И все же карательными и принудительными мерами невозможно было разрешить проблемы воспроизводства населения. Рождаемость в Ленинграде, которую, как уже отмечалось, удалось ненадолго поднять благодаря закону о запрещении абортов, начала вновь сокращаться. Таким образом, можно сказать с определенной долей уверенности, что если новая семья и была создана советской системой, то она явно не достигла вершины своего развития и не смогла нормально выполнять функции воспроизводства городского населения.
Закон об абортах явился одним из изощреннейших способов осуществления геноцида против народов России. Он действовал в течение 20 лет и унес немало жизней. Это было одно из самых страшных наступлений на права человека. Но моногамия по-пролетарски не оправдала надежд российских демократов не только с точки зрения деторождения. Точно так же, как и осуждаемая коммунистами буржуазная семья, она оказалась связана с институтом проституции. Уже в первое послереволюционное десятилетие был сильно поколеблен статус патриархального брака и престиж семейной жизни. Отношения супругов, декретивным образом освобожденные от влияния церкви, все более политизируются. В 30-е гг. в среду рабочих, в том числе и такого старого промышленного центров, как Ленинград, стали интенсивно вливаться крестьяне. Они еще не ощутили воздействия городской семейной морали и не могли противостоять натиску идеологических структур, доводящих до абсурда политизацию отношений мужа и жены, детей и родителей. Основой прочности новой пролетарской семьи являлась не экономическая зависимость, а страх перед общественным порицанием, партийная и комсомольская ответственность. Конечно, народные традиции оказались более жизнеспособными, чем надуманные схемы идеологизированной супружеской жизни. Однако статус семьи и таких общечеловеческих ценностей, как любовь к детям, родителям, мужу, жене, основательно пошатнулся.

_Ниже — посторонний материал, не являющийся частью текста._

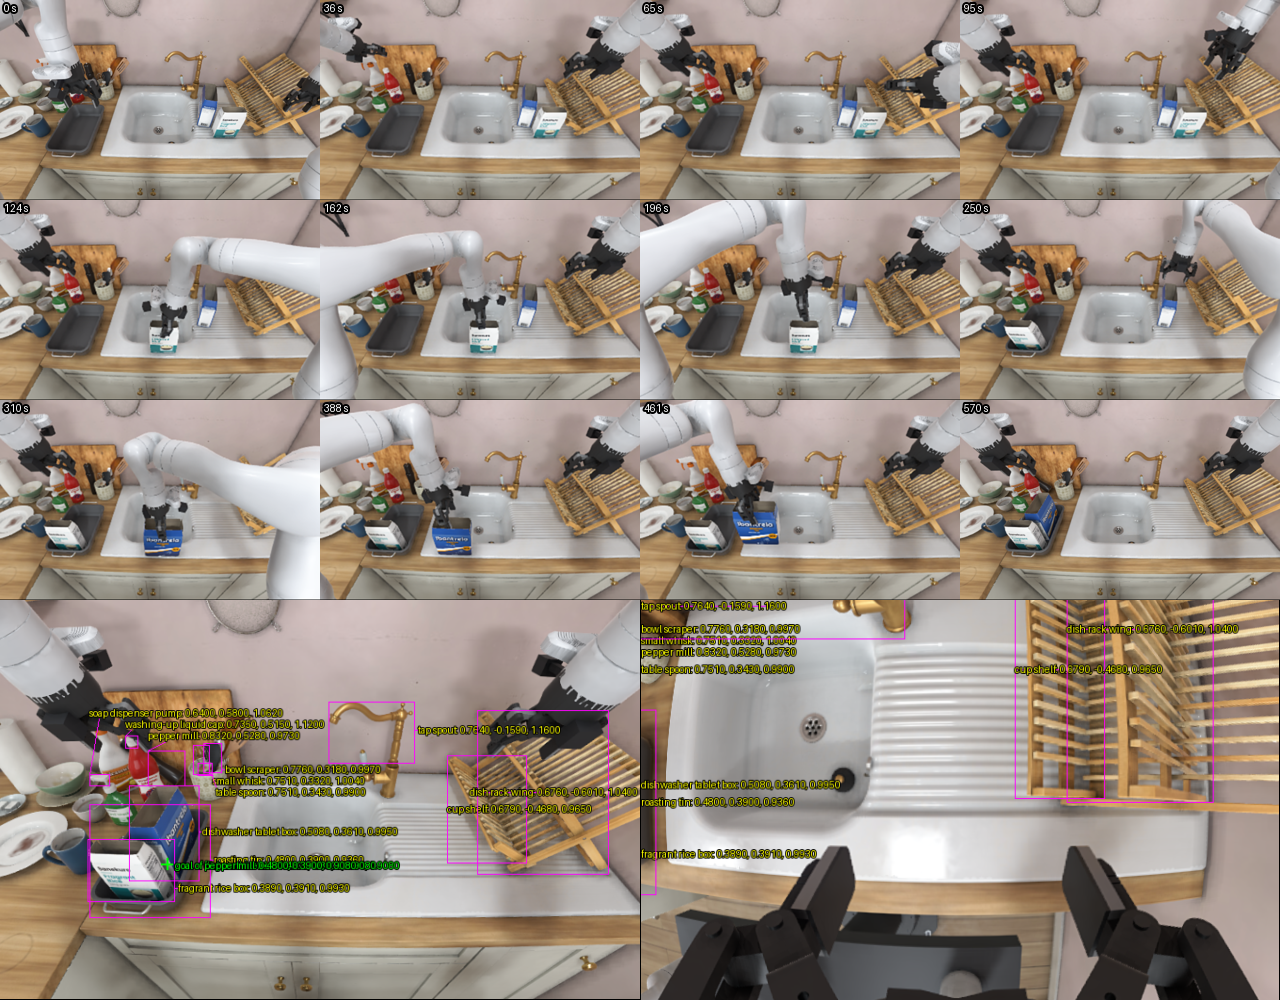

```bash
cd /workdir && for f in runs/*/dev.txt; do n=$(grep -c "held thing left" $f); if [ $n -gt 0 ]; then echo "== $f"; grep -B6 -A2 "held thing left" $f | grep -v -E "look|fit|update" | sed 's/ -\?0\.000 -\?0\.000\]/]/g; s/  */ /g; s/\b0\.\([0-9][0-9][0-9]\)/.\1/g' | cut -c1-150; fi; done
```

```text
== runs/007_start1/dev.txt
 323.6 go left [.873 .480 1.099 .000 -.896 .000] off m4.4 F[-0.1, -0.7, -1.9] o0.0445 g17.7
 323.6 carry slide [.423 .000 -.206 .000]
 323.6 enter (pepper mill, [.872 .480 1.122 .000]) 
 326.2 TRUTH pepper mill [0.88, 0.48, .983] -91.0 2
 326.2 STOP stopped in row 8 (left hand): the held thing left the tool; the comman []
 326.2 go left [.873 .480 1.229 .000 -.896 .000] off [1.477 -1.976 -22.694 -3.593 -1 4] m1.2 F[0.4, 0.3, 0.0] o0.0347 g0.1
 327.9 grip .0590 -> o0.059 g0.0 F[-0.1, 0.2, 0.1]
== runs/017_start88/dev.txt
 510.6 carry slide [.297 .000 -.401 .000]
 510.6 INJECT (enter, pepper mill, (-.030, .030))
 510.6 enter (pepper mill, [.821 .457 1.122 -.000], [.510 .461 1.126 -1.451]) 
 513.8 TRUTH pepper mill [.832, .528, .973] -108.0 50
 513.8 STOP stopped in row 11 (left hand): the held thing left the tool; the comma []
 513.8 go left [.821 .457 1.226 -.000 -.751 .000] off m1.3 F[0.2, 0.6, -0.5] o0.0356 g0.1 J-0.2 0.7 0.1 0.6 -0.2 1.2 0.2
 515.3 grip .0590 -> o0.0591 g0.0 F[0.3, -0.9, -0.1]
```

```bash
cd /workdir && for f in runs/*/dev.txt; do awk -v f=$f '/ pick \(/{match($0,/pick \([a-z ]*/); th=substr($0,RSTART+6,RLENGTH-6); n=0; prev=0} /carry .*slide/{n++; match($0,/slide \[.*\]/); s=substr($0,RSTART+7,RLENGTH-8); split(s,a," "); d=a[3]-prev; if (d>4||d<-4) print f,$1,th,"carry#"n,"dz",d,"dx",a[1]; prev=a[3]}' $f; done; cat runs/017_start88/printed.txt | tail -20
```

Печально знаменитый закон об абортах в условиях низкой бытовой культуры населения, отсутствия контрацептивов не только губительно сказывался на генофонде населения, но в определенной мере способствовал росту спроса на услуги проституток. Кроме того, жители Ленинграда, как и все советское общество 20-30-х гг., были социально разобщены не меньше, чем до революции. Новые элитные слои, формировавшиеся под жестким контролем идеологических структур, по образу повседневной жизни резко отличались от основной массы горожан. Социальное неравенство, реально существовавшее в условиях сталинской модели социализма, порождало самые разнообразные отклонения: пьянство, преступность, самоубийства. Искривления же в половой и семейной морали лишь усиливали все виды девиантности в среде городского населения, и в особенности тайную проституцию.